Un reciente reportaje del Wall Street Journal (WSJ) ha puesto a la ciudad de Cali bajo el escrutinio internacional, describiéndola como el “embudo urbano” de la creciente guerra de la coca en Colombia. El informe revela cómo un aumento en la producción de hoja de coca en el norte del Cauca ha derivado en una sobreoferta de cocaína, inundando los barrios populares y alimentando la violencia entre pandillas.
El alcalde de Cali, Alejandro Eder, ha expresado su preocupación por el informe, asegurando que la violencia que afecta a la ciudad tiene sus raíces en los cultivos ilícitos que rodean la capital del Valle del Cauca. Eder ha reafirmado que “no es aceptable que las siembras de coca lleguen hasta las faldas de Cali” y ha subrayado que mientras persista la producción de cocaína, la violencia en Cali continuará.
En su crítica al Gobierno Nacional, el alcalde ha mencionado la falta de intervención militar en municipios cercanos como Jamundí. “Desafortunadamente, el gobierno actual no se ha movido con la contundencia que se necesita”, expresó Eder, a la espera de un cambio en la administración tras las elecciones del domingo.
El análisis del WSJ también destaca la ubicación geográfica de Cali, que la convierte en un punto estratégico para el tráfico de drogas. Con el Cauca al sur, una región de alta producción de coca, y los corredores fluviales hacia Estados Unidos y Europa al oeste, Cali actúa como un canal para el dinero sucio y la violencia asociada. “No hay otra ciudad en Colombia que tenga a sus pies un enclave de coca de esta magnitud”, afirmó Juan Camilo Cock, director de la Fundación Alvaralice.
El comandante de la Policía de Cali, general Herbert Benavidez, ha comentado que las disidencias armadas no operan visiblemente en la ciudad, sino que subcontratan operaciones criminales a pandillas locales, dejando a la población vulnerables a la violencia y el microtráfico.
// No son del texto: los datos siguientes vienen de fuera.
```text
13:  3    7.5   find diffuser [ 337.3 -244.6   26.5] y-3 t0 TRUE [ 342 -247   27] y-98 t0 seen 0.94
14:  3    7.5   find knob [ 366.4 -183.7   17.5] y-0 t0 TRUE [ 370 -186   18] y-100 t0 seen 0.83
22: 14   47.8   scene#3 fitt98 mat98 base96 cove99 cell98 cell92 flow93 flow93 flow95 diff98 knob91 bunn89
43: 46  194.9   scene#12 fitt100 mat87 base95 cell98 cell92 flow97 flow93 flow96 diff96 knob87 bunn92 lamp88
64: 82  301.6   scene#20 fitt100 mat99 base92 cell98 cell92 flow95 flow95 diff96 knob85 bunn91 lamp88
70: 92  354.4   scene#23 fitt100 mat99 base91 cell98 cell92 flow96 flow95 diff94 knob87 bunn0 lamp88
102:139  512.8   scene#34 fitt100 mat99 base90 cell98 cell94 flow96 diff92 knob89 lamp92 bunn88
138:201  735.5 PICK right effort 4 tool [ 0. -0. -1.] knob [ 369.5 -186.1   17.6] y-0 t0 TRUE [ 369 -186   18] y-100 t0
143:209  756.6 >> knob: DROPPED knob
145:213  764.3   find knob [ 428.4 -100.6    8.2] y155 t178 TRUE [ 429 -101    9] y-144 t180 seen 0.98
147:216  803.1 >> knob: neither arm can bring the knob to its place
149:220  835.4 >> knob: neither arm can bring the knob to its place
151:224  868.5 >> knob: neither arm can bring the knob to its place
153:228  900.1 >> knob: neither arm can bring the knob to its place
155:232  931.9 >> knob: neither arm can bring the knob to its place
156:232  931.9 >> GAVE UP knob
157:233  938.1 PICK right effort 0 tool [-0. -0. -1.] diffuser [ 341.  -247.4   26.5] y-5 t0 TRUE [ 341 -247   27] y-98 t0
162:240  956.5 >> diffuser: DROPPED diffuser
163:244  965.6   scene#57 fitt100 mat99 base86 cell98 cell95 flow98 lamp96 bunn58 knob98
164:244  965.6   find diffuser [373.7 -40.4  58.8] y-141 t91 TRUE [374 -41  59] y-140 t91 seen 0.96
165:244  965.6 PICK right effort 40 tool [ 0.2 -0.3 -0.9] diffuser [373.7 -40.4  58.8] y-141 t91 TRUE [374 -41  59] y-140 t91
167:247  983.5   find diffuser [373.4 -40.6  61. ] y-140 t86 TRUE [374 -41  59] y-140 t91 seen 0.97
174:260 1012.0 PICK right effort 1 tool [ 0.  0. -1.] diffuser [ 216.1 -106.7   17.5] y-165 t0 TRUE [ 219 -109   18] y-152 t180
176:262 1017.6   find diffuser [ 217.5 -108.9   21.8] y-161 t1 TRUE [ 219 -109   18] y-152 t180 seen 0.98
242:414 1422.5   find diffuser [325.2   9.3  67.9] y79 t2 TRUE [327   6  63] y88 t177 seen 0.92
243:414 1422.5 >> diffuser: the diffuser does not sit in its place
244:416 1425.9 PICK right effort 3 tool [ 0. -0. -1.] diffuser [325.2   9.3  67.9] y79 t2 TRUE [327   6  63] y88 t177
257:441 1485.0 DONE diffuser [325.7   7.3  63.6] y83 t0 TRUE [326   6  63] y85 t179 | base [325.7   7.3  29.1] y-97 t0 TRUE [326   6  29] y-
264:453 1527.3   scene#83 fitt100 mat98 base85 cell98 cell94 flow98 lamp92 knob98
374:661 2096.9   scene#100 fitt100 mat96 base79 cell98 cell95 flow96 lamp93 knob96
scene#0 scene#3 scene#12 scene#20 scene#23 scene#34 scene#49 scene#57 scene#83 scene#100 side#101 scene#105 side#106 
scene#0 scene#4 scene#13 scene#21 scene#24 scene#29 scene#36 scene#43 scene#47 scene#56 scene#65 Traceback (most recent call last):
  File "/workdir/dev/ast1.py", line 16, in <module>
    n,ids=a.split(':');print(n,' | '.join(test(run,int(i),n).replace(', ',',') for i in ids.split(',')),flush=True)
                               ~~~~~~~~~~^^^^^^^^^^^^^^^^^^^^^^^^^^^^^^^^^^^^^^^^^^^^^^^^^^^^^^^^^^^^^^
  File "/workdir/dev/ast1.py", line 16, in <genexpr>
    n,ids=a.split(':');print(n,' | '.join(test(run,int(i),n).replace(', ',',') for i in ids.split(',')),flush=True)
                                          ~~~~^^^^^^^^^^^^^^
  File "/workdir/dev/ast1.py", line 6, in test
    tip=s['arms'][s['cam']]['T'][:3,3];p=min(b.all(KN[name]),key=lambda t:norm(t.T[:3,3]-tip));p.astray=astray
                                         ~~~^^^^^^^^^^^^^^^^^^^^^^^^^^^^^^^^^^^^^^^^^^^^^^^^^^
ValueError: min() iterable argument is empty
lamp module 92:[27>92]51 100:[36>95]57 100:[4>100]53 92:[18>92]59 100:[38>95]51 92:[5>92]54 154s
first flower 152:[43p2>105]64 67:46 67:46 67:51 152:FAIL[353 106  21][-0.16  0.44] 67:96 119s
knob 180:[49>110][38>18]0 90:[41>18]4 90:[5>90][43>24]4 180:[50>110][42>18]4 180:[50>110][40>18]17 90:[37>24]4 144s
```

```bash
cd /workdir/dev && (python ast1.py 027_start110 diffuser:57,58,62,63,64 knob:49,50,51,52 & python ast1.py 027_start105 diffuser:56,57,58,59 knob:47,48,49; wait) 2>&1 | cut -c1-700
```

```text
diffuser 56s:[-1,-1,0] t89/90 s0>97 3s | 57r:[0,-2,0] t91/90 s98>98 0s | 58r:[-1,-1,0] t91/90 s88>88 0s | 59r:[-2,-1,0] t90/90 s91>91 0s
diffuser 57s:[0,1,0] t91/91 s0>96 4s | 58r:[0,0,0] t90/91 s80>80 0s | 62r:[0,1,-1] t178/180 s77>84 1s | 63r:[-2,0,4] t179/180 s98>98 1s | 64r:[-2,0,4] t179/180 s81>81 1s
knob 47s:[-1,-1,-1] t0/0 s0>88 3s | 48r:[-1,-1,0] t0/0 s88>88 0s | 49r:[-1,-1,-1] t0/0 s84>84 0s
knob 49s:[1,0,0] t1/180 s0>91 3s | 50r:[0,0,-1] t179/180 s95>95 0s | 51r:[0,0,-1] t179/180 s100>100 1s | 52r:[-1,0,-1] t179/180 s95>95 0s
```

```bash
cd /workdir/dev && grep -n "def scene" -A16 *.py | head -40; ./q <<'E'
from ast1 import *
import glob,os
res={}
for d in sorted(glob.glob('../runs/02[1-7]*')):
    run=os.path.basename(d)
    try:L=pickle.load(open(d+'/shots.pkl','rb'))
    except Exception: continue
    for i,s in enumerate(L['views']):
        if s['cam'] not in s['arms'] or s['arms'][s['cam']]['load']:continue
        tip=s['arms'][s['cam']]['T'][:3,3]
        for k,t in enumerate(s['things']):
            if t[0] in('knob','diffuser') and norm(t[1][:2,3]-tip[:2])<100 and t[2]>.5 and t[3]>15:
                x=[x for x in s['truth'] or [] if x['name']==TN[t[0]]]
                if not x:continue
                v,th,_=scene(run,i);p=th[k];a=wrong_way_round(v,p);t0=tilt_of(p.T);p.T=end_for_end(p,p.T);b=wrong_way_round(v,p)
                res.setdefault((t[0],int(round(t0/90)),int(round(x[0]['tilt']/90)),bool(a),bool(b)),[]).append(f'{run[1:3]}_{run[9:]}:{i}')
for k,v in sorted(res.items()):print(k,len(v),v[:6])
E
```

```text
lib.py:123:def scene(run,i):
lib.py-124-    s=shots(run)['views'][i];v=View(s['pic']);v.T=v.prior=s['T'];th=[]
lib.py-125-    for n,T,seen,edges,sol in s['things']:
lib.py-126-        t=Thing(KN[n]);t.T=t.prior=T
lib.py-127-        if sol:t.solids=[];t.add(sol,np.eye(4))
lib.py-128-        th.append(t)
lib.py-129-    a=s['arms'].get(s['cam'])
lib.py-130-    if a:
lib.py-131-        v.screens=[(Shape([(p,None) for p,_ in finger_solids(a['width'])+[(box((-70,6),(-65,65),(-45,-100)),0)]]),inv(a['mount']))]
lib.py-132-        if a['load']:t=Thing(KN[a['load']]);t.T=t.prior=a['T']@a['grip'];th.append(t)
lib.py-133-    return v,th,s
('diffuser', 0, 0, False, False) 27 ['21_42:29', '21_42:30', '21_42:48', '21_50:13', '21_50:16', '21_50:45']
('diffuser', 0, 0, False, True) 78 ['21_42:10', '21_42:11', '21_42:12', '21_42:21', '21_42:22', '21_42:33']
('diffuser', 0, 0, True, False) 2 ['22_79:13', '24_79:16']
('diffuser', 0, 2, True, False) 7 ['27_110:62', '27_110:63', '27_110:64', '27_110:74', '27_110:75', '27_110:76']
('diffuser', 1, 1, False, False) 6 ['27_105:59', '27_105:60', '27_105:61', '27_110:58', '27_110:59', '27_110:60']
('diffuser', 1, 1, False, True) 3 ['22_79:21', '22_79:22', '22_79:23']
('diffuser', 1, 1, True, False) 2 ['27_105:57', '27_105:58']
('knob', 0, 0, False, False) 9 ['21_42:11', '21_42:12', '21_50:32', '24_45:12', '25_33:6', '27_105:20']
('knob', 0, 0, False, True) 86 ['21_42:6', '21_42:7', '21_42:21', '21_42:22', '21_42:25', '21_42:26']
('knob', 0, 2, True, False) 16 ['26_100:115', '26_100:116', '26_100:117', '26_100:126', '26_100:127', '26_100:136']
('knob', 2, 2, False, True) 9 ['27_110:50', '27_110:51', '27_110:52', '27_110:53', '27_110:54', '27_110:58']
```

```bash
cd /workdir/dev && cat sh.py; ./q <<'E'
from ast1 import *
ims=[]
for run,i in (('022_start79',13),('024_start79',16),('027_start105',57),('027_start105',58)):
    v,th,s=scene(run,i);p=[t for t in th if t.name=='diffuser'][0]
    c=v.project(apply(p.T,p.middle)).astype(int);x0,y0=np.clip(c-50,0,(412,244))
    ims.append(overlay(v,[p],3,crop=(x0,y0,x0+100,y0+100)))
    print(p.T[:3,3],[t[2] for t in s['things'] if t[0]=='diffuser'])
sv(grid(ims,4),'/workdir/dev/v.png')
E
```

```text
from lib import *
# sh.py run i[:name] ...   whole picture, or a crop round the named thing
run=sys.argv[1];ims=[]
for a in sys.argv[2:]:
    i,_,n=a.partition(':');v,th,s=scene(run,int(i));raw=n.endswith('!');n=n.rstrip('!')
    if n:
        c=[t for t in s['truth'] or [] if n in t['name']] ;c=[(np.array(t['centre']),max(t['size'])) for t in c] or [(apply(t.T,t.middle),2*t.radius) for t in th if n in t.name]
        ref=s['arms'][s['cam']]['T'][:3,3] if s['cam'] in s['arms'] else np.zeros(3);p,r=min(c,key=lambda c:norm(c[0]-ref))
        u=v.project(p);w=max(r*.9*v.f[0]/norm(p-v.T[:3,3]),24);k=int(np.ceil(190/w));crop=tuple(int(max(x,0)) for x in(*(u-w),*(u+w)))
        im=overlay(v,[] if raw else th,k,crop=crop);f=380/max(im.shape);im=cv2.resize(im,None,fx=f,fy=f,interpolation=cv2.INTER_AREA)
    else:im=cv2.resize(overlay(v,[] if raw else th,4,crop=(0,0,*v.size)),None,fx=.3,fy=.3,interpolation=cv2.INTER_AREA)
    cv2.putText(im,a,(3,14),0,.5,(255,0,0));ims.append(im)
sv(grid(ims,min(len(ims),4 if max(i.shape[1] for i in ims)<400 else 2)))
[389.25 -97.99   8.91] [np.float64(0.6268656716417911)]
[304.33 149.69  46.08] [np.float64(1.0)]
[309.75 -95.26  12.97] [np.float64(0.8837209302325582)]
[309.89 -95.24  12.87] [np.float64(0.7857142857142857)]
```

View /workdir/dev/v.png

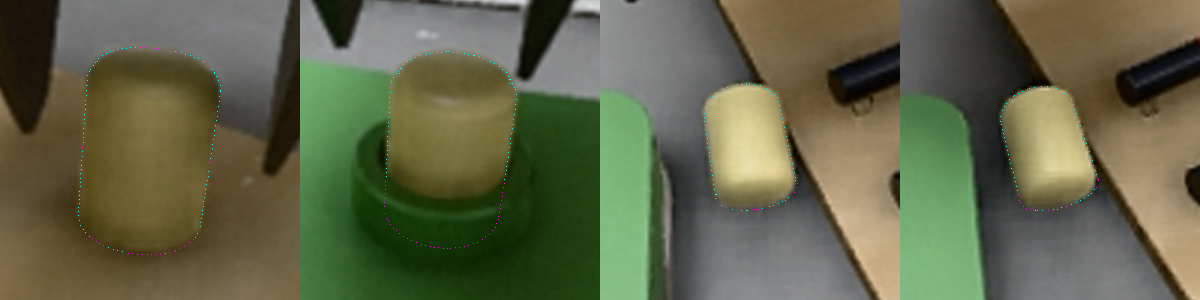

Activistas y residentes locales han compartido su miedo diario ante la violencia. Wilson Muñoz, un activista comunitario, describió cómo las guerras de pandillas resultan en escenas horrendas, mientras que Yasmin Sánchez, propietaria de una tienda de barrio, habló sobre la constante necesidad de cerrar su negocio ante el estallido de disparos.
A pesar de que Cali ha visto una disminución en las tasas de homicidio en comparación con la década de 1990, cuando la ciudad era dominada por el cartel de Cali, el miedo persiste. En 2022, se registraron 1,107 homicidios, una cifra significativa, pero inferior a los más de 2,000 anuales en su punto máximo. La estrategia del entonces alcalde Rodrigo Guerrero de tratar la violencia como una epidemia de salud pública a través de la implementación de mapas criminales sentó bases relevantes, aunque los desafíos continúan.
El futuro de Cali depende de la atención que reciba del nuevo gobierno en temas de seguridad y la erradicación de cultivos de coca, componentes críticos en el esfuerzo por mitigar la violencia en la ciudad.